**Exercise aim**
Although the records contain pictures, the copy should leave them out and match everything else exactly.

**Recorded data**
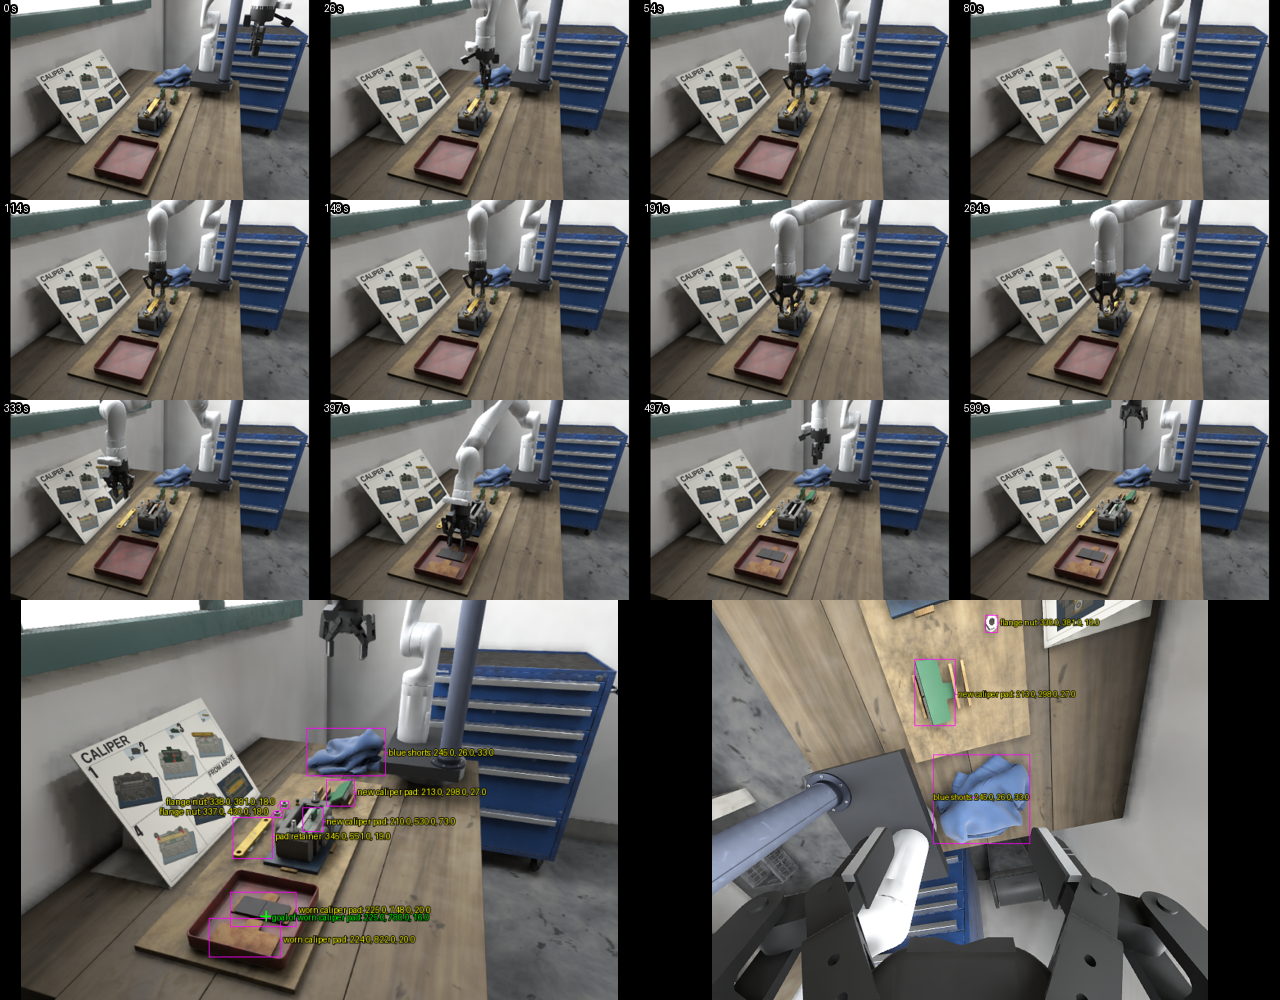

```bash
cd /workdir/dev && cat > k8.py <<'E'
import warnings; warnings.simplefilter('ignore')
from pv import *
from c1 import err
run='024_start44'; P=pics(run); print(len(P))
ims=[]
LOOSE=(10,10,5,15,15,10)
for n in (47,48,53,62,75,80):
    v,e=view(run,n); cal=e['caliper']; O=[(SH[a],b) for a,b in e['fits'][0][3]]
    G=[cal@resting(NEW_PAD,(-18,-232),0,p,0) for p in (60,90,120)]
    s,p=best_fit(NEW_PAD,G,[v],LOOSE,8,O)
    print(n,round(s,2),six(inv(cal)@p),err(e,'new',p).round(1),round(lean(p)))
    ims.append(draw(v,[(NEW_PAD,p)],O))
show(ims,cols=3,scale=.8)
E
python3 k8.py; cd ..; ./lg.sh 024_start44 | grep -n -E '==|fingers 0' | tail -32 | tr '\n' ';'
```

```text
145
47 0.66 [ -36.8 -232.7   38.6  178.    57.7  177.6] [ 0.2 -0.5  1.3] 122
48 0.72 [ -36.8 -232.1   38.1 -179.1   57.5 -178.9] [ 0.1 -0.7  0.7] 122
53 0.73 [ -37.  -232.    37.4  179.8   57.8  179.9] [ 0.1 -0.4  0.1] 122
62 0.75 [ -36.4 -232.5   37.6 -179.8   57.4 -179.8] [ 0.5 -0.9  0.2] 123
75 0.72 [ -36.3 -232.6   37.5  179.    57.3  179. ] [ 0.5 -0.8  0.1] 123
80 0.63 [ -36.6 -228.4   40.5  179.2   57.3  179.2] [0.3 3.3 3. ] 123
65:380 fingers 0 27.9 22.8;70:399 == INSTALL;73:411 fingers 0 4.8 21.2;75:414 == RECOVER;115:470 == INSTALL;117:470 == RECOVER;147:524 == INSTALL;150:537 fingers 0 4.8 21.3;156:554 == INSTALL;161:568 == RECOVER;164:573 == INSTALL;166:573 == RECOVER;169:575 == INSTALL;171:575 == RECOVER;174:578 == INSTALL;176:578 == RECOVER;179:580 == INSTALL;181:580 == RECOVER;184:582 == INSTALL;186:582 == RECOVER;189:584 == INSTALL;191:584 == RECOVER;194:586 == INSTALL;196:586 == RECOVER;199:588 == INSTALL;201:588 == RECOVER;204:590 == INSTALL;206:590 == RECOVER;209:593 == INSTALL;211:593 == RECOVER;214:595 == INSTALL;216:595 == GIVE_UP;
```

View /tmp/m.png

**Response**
```bash
cd /workdir/dev && cat > k8.py <<'E'
import warnings; warnings.simplefilter('ignore')
from pv import *
from c1 import err
run='024_start44'; P=pics(run); print(len(P))
ims=[]
LOOSE=(10,10,5,15,15,10)
for n in (47,48,53,62,75,80):
    v,e=view(run,n); cal=e['caliper']; O=[(SH[a],b) for a,b in e['fits'][0][3]]
    G=[cal@resting(NEW_PAD,(-18,-232),0,p,0) for p in (60,90,120)]
    s,p=best_fit(NEW_PAD,G,[v],LOOSE,8,O)
    print(n,round(s,2),six(inv(cal)@p),err(e,'new',p).round(1),round(lean(p)))
    ims.append(draw(v,[(NEW_PAD,p)],O))
show(ims,cols=3,scale=.8)
E
python3 k8.py; cd ..; ./lg.sh 024_start44 | grep -n -E '==|fingers 0' | tail -32 | tr '\n' ';'
```

```text
145
47 0.66 [ -36.8 -232.7   38.6  178.    57.7  177.6] [ 0.2 -0.5  1.3] 122
48 0.72 [ -36.8 -232.1   38.1 -179.1   57.5 -178.9] [ 0.1 -0.7  0.7] 122
53 0.73 [ -37.  -232.    37.4  179.8   57.8  179.9] [ 0.1 -0.4  0.1] 122
62 0.75 [ -36.4 -232.5   37.6 -179.8   57.4 -179.8] [ 0.5 -0.9  0.2] 123
75 0.72 [ -36.3 -232.6   37.5  179.    57.3  179. ] [ 0.5 -0.8  0.1] 123
80 0.63 [ -36.6 -228.4   40.5  179.2   57.3  179.2] [0.3 3.3 3. ] 123
65:380 fingers 0 27.9 22.8;70:399 == INSTALL;73:411 fingers 0 4.8 21.2;75:414 == RECOVER;115:470 == INSTALL;117:470 == RECOVER;147:524 == INSTALL;150:537 fingers 0 4.8 21.3;156:554 == INSTALL;161:568 == RECOVER;164:573 == INSTALL;166:573 == RECOVER;169:575 == INSTALL;171:575 == RECOVER;174:578 == INSTALL;176:578 == RECOVER;179:580 == INSTALL;181:580 == RECOVER;184:582 == INSTALL;186:582 == RECOVER;189:584 == INSTALL;191:584 == RECOVER;194:586 == INSTALL;196:586 == RECOVER;199:588 == INSTALL;201:588 == RECOVER;204:590 == INSTALL;206:590 == RECOVER;209:593 == INSTALL;211:593 == RECOVER;214:595 == INSTALL;216:595 == GIVE_UP;
```

View /tmp/m.png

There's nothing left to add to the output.